China is stepping up efforts to internationalise the yuan despite the many challenges facing the currency, aiming to boost its use in offshore investment and commodity pricing as global confidence in the U.S. dollar stumbles amid mounting American debt and rising protectionist trade policies, advisors and economists told MNI.
China’s manufacturers are growing their offshore investments, together with yuan-denominated sovereign-bond issuance, which will help deepen the yuan's overseas liquidity and expand the currency’s supply, said Liu Ying, fellow at the Chongyang Institute for Financial Studies at Renmin University of China, noting that U.S. borrowing and trade policies are accelerating de-dollarisation, creating an opening for the yuan.
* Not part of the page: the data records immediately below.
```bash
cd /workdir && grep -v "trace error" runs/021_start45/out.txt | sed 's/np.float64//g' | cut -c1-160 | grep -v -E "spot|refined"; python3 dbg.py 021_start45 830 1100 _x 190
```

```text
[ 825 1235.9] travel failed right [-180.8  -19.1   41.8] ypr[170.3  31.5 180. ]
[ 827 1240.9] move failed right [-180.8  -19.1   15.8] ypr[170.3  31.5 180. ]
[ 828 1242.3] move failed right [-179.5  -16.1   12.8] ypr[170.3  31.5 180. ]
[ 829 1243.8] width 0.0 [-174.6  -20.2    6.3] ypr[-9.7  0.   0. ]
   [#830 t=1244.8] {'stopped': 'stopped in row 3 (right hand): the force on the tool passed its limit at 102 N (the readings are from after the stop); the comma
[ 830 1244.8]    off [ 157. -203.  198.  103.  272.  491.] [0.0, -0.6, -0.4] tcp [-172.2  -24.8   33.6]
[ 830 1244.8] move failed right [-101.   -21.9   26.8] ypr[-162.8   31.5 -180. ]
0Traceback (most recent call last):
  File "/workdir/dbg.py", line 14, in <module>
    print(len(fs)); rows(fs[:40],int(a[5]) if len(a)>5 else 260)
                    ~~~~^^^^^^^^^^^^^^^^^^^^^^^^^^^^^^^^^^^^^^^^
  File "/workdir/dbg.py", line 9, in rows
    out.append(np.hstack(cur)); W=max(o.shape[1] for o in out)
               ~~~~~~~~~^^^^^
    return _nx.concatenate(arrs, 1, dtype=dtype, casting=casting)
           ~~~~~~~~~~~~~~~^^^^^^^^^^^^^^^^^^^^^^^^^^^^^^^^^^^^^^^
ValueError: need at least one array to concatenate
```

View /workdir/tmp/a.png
The currency is also gaining broader acceptance in Belt and Road Initiative (BRI) countries, and Middle Eastern nations with closer trade and investment ties to China, she said. (See MNI INTERVIEW: Yuan To Emerge As Regional Reserve Currency) Within three years, it is expected to surpass the British pound as the world’s third-largest payment currency and could account for about 20% of global payments by 2035 if its share continues to rise by one percentage point annually, Liu added.
OFFSHORE INVESTMENT
Premier Li Qiang told the Indonesian business community last month that China would “expand overseas investments in an orderly manner,” reflecting Beijing’s desire to grow foreign investment. (See MNI: Panda Market Growth Seen Luring Brazil, Other EM Issuers)
Boosting developing countries' use of the yuan would solidify its influence, particularly as Asia looks for dollar alternatives, said Chen Fengying, former director of the Institute of World Economic Studies at the China Institutes of Contemporary International Relations, highlighting Beijing’s rising non-financial investment in BRI countries.
China's BRI investments reached USD33.69 billion in 2024, up 5.4% y/y and accounting for 23.4% of the country’s total non-financial outward direct investment, according to the Ministry of Commerce.
While de-dollarisation has opened a strategic window for the yuan, the shift toward a “tripolar” international monetary system alongside the dollar and euro will also pose significant challenges for the currency, Chen added, highlighting unresolved domestic issues, such as the lack of full capital account convertibility. Still, the global monetary system is likely to experience a prolonged period of turbulence over the next decade, she warned.
COMMODITY PRICING
Beijing has advanced the yuan’s use in the commodities market – a central pillar of its internationalisation strategy – particularly in energy and critical minerals, despite the dollar’s entrenched dominance and limitations in domestic pricing mechanisms, said Angela Cheng, chief macro strategist at China Galaxy International Securities (Hong Kong). China wants to expand the yuan’s use in energy further by promoting settlement via pilot programs such as yuan-denominated crude oil pricing with Saudi Arabia and Russia, she continued.
The digital yuan will also play a growing role across more commodity markets, Cheng added, pointing to Guangdong Province’s recent rollout of a digital yuan settlement service for bulk commodities, the first to achieve real-time synchronisation of transaction data and capital flows.
Liu added that the People’s Bank of China-led mBridge project, a multiple central bank digital currency platform, will enhance efficiency in yuan-denominated commodity trades, highlighting Saudi Arabia’s participation last year. Given China’s strong demand for commodities, there is significant potential to expand yuan pricing and settlement, Liu said, noting green energy as a promising area.
China is building a yuan-based commodity pricing system by linking CIPS, the digital yuan, and offshore markets, Liu said. The PBOC's currency swap deals worth CNY4.3 trillion with 42 countries are also paving the way for direct settlement without dollar intermediation, she added.